Le armi degli artisti sono i pennelli e i colori. In ogni epoca, hanno prodotto opere suscitando emozioni, ma anche denunce, provocazioni, sentimenti di rabbia e di dolore ,in tutte le correnti ,soprattutto contemporanee (il fauvismo, l’astrattismo, l’espressionismo, il dada, il futurismo, il cubismo, il realismo, il pompierismo, ecc.), con tutte le varianti. note e meno note. Un solo esempio: ricordiamo l’opera di Pablo Picasso sicuramente fra le più famose, “Guernica” . Nel 1937,il maestro spagnolo profetizzò i bombardamenti aerei sulla popolazione civile ,che cominciarono qualche anno dopo. Fu quello di Picasso un esperimento con la segmentazione delle linee e dei piani, che diventava ossessiva col cubismo analitico, un moltiplicarsi di sfaccettature di linee rotte e di angoli retti. Una tecnica questa che trovò legioni di imitatori e che solo, a partire degli anni Cinquanta, sarà completata con l’espressionismo astratto della scuola di New York . Sarebbe difficile citare anche solo i pittori più noti, impegnati nell’astrattismo e del neo figurativo, nella lotta per la pace. Mi ricordo decine di mostre collettive su questo tema, con forme e contenuti che sembravano sostenere, come una sorta di collateralismo artistico, la propaganda di partiti politici e sindacati, oltre alle associazioni dei partigiani della pace. Oggi però assistiamo a una sorta di deologizzazione del tema della pace, che spesso viene affiancata alla sacrosanta lotta per la tutela dei diritti fondamentali degli esseri umani , come conferma anche la mostra degli artisti di questa rassegna. Il salto di qualità degli artisti è dunque quello di superare radicalmente ogni retorica sulla pace, ogni rituale storico di stampo ideologico che si caratterizzava con uno schieramento politico, come è avvenuto in questi ultimi decenni, a cominciare dall’uso di parte delle stesse bandiere arcobaleno. La pace non è proprietà esclusiva di nessuno. Il colore della pace può coinvolgere solo le Nazioni Unite e tutte le bandiere ,nazionali ed europei, che accettano il bando della violenza di qualsiasi tipo contro gli esseri umani . La bandiera universale dunque deve essere solo quella dell’impegno rigoroso per qualsiasi tipo di pace.

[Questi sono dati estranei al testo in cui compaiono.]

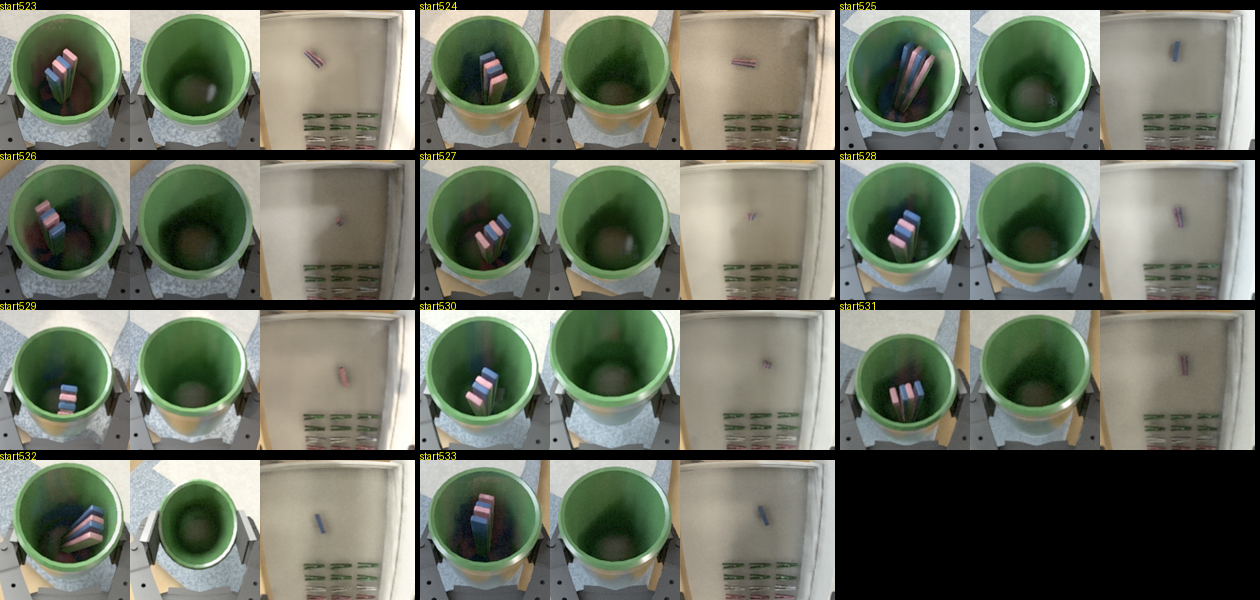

L’unico conflitto tollerato è lo stato di necessità, determinato dalla difesa dai nemici oppressori o da coloro che si propongono di occupare un altro paese, piccolo e debole, perché – come ha detto Bertrand Russel, quando ricevette a Stoccolma il premio Nobel – “l’uomo differisce da altri animali sotto un aspetto molto importante: ha alcuni desideri che sono, per così dire, infiniti, che non possono essere mai completamente gratificati e che lo renderebbero irrequieto persino in Paradiso. Il boa constrictor, quando ha mangiato a sazietà va a dormire e non si sveglia finchè non ha bisogno di un altro pasto. Gli esseri umani, per la maggior parte, non sono così “. E gli artisti sono come i poeti ,senza retorica. Lo ha osservato anche il premio Nobel Salvatore Quasimodo: “in ogni nazione l’assedio silenzioso al poeta è coerente nella cronaca umana. Ma i letterati appartenenti al politico non rappresentano tutta la nazione, servono soltanto , dico ‘servono’, a ritardare di qualche minuto la voce del poeta dentro il mondo. Col tempo, secondo Leonardo , ‘ogni torto si dirizza’“.
I pittori e gli scultori, con le loro opere, sono come i poeti.